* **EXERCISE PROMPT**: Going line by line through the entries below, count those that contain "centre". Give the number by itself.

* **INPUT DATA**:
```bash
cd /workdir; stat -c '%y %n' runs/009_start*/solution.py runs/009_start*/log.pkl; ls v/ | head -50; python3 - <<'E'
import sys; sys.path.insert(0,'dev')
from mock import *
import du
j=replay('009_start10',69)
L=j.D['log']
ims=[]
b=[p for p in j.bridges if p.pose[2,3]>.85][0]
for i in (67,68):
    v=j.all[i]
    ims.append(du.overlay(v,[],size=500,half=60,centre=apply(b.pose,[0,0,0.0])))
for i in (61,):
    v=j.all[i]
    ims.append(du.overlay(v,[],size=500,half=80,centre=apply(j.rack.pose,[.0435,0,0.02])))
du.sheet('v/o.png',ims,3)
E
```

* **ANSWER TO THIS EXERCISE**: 2